Across north India, the brief season of spring weather erupts with the  festival of Holi—a no-holds-barred celebration in the villages and city streets. Water-sprays everywhere, children throw coloured powder at each other, and soggy T-shirts and kurtas abound. It’s a holiday some girls experience as an equalising moment, a rare chance to play freely with boys. Other girls, though, view Holi warily—as a celebration that gives cover to sexual harassers. It’s a charged moment in the gender politics of Indian life, and in many communities the soundtrack to that experience is Rang barse, as performed by the Bollywood legend Amitabh Bachchan in a film from the 1980s.

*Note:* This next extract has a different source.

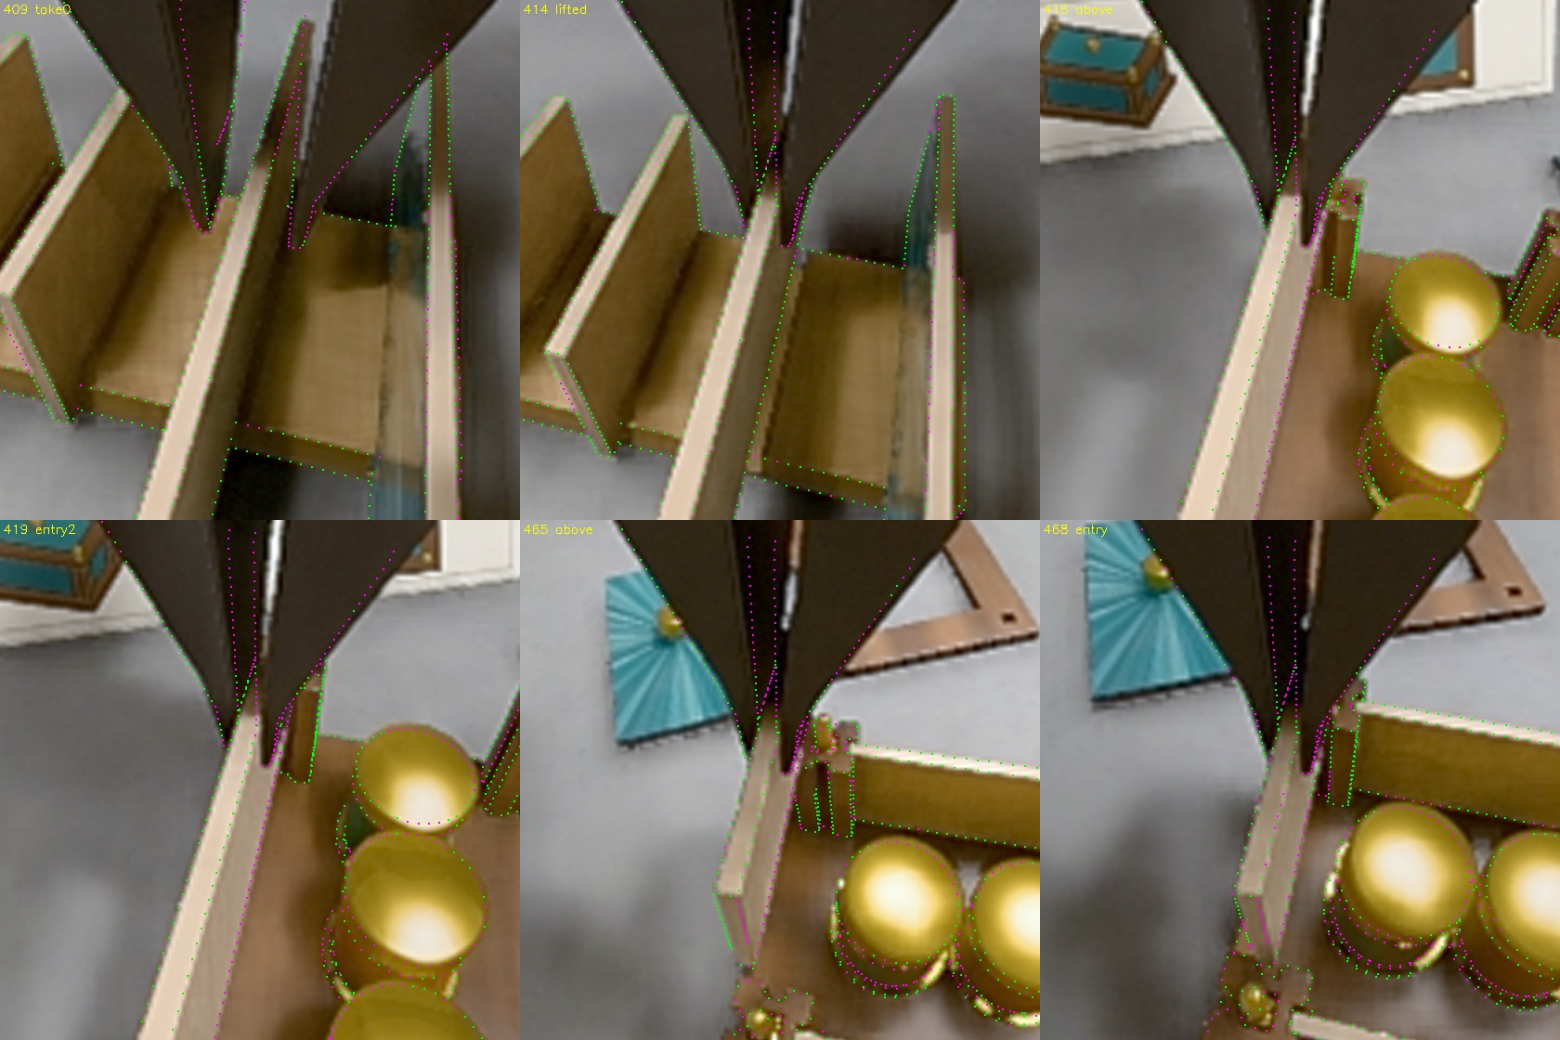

The only atypical thing about this song is the strong-willed woman it celebrates: she’s over 500 years old. The film lyricist based it on a centuries-old song about Mirabai, a mystic poet of spiritual love and longing who lived during the 16th century and is today one of India’s most revered female saints.

She was born Mira, into an elite and conservative warrior caste, the Rajputs of Rajasthan (the ‘bai’, a term of respect, came later). A flouter of conventions whose family tried to suppress her ecstatic religious longings, she broke with them and their Rajput social codes. She took to the road, singing and mixing freely with people of all types. She later became a heroine of the bhakti tradition, which encouraged devotion to one’s personal god, without the intermediaries of priests, rituals or temples. In bhakti, all you need is a simple offering of your love—a flower, a fruit, a song. In her lifetime, Mira composed perhaps a hundred songs called bhajans, which were passed down through the centuries by oral tradition, as with Khusrau and Kabir. And, like their bodies of work, Mira’s expanded as her legend grew.